Vice-presidente da Federação das Indústrias do Estado de São Paulo (Fiesp) e primeiro presidente do Conselho de Administração da Vale após a privatização da empresa, em 1997, Steinbruch tem relação antiga com Ciro. Na campanha presidencial de 2002, Ciro usou um jatinho de uma das empresas do Grupo Vicunha. Em 2006, a CSN doou R$ 500 mil à campanha em que o pedetista se elegeu deputado pelo Ceará.

Em 2015, Steinbruch escolheu o ex-governador como presidente da Transnordestina. A construção da ferrovia, tocada pela CSN, enfrenta problemas e as obras estão paradas. Ciro ficou no cargo até maio de 2016.

A procura por um empresário faz parte da estratégia de Ciro de construir pontes com a elite financeira e empresarial do País, em um esforço para se aproximar de círculos liberais.

O pré-candidato do PDT busca ainda apoio no PSB, que ficou sem pré-candidato à Presidência após a desistência, na terça-feira, 8, do ex-ministro do Supremo Tribunal Federal Joaquim Barbosa.

Até então, Ciro era, para analistas como a diretora executiva do Ibope Inteligência, Márcia Cavallari, um dos principais candidatos prejudicados pelo entrada de Barbosa na campanha. Agora, em tese, ele deve estar entre os que mais vão se beneficiar com a saída.
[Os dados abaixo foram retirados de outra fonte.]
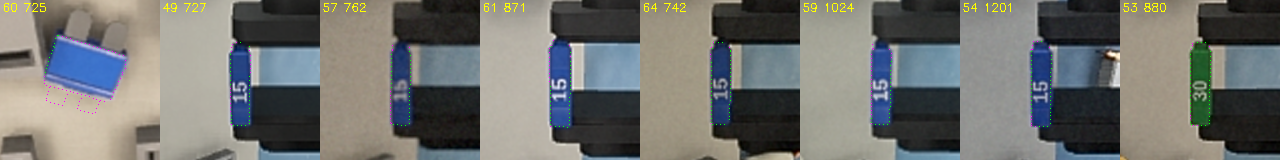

As dificuldades de seus concorrentes também estariam impulsionando as articulações em torno do pedetista. O PP passou a negociar aliança com Ciro diante do fraco desempenho nas pesquisas de intenção de voto do presidente da Câmara, Rodrigo Maia (DEM-RJ), com quem o partido tem compromisso de apoio. O parlamentar fluminense não passou de 1% nos levantamentos até agora. Integrantes da direção do partido até já comunicaram a articulação a Maia e ao presidente do DEM e prefeito de Salvador ACM Neto.

Ciro Nogueira admitiu conversas com os irmãos Gomes sobre possível apoio ao ex-ministro. “Político é bicho para conversar, né? Temos uma relação muito boa com eles.” O presidente nacional do PP afirmou, porém, que a legenda só deve tomar uma decisão em julho. “Não descartamos nada. Estamos esperando também definição do Rodrigo, com quem temos compromisso.”

A avaliação no PP é de que Ciro Gomes está nesta campanha com discurso de centro, campo político que a sigla julga ser mais próximo de sua visão. Além disso, para o partido, o pedetista pode ser um bom cabo eleitoral no Nordeste, região da maioria dos integrantes da cúpula da legenda. Apesar de ter nascido em Pindamonhangaba (SP), o ex-governador se mudou ainda pequeno para o Ceará, onde fez carreira na política.

DEM

Integrantes do PP tentam ainda convencer o DEM a apoiar Ciro. Um integrante da cúpula do partido de Maia disse que a hipótese já passou a ser considerada, mas ainda não houve articulação concreta. A avaliação é de que a aliança tem grande chance de acontecer, caso o cenário eleitoral se afunile para a disputa entre Ciro Gomes e o deputado Jair Bolsonaro (PSL-RJ), considerado de extrema-direita. Por enquanto, a cúpula do DEM mantém discurso de que a pré-candidatura de Maia continua. As informações são do jornal O Estado de S. Paulo.